Dallas really wanted to host the Republican National Convention this year. Although the matter was settled two years ago when Dallas lost out to Cleveland for the 2016 convention, the sting apparently hasn’t faded. In March, Dallas Mayor Mike Rawlings, said that “Dallas is a city that is on the global stage and on the national stage” and that he “long[s] for every national championship, every important arts event and every political event that takes place in America.” Last month, he told the Dallas Morning News that Dallas is “markedly a much better convention city.” Not that he was trying to disparage Cleveland! “It’s just a fact of what’s better and what’s worse,” he said. But, alas, the RNC went with the battleground state of Ohio instead of Dallas. So what’s a city to do at this point? Keep moving on? Go on with life? Nope: you get petty.

As the July 18 convention kick-off gets closer, Dallas devised an ingenious high jinx that’s so salty you can’t help but applaud it. The Dallas Convention and Visitors Bureau attempted to buy up $50,000 worth of advertisement space in Cleveland’s Hopkins International Airport. So as politicians, journalists, protesters, and the GOP faithful stroll through the airport upon arrival, they’d see ads about how much better Dallas is and come to the realization that, yes, Dallas is markedly better than Cleveland. Then, possibly, they’d carve out some time during the year to visit Dallas and its wide range of major tourist attractions—like a shopping mall and the spot where a president was assassinated. But this plan for a “Grand Old After Party,” was thwarted when Cleveland rejected the ads.
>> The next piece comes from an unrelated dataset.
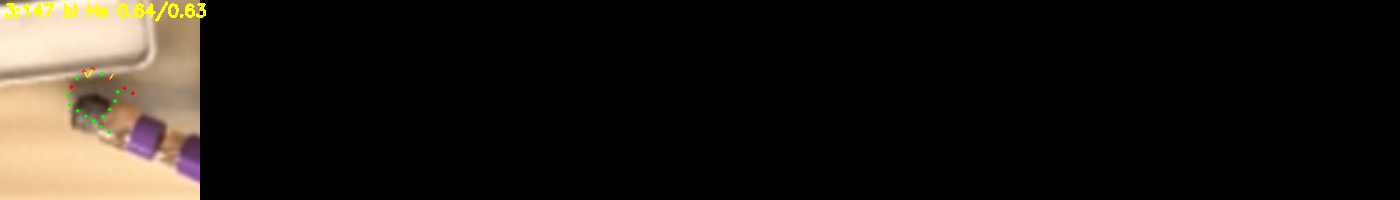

The ads, which would have popped up at baggage claim, threw some subtle shots at the fact that Cleveland doesn’t have all the hotel space necessary to host the droves of people who will turn up at the RNC. In May, CNN reported that California Republicans were assigned a hotel 60 miles outside of the city. Harmeet Dhillon, vice chairwoman of the California Republican Party, was not pleased: “It sucks to be California,” she told CNN. “We’re like the ugly stepchild. They need us for our cash and our donors, they don’t need us for anything else.”

If it’s any consolation to Dallas, though hosting a national convention for either of the two major political parties in America is a tremendous honor, this one in particular seems like a good one to lose out on. Donald Trump elicits a bounty of emotion from detractors and supporters alike. Everywhere he goes, some sort of fiasco seems to rear its head. Who knows what havoc he would’ve brought to Dallas?

Texas is well-versed in city rivalries. We abhor all 620 square miles of Oklahoma because Oklahoma is markedly no good. San Antonio and Austin are a warring faction—look no further than the Great Breakfast Taco Debate of 2016. Austin raises its nose at Dallas and Houston (who hate one another equally), and Dallas aspires to be just like the most posh parts of Los Angeles and Manhattan with a little bit of a Southern drawl. But now Dallas’s jealousy has a new sweetheart, and it’s a place that doesn’t even have a single Neiman Marcus, only one Nordstrom, and zero Tony Romos.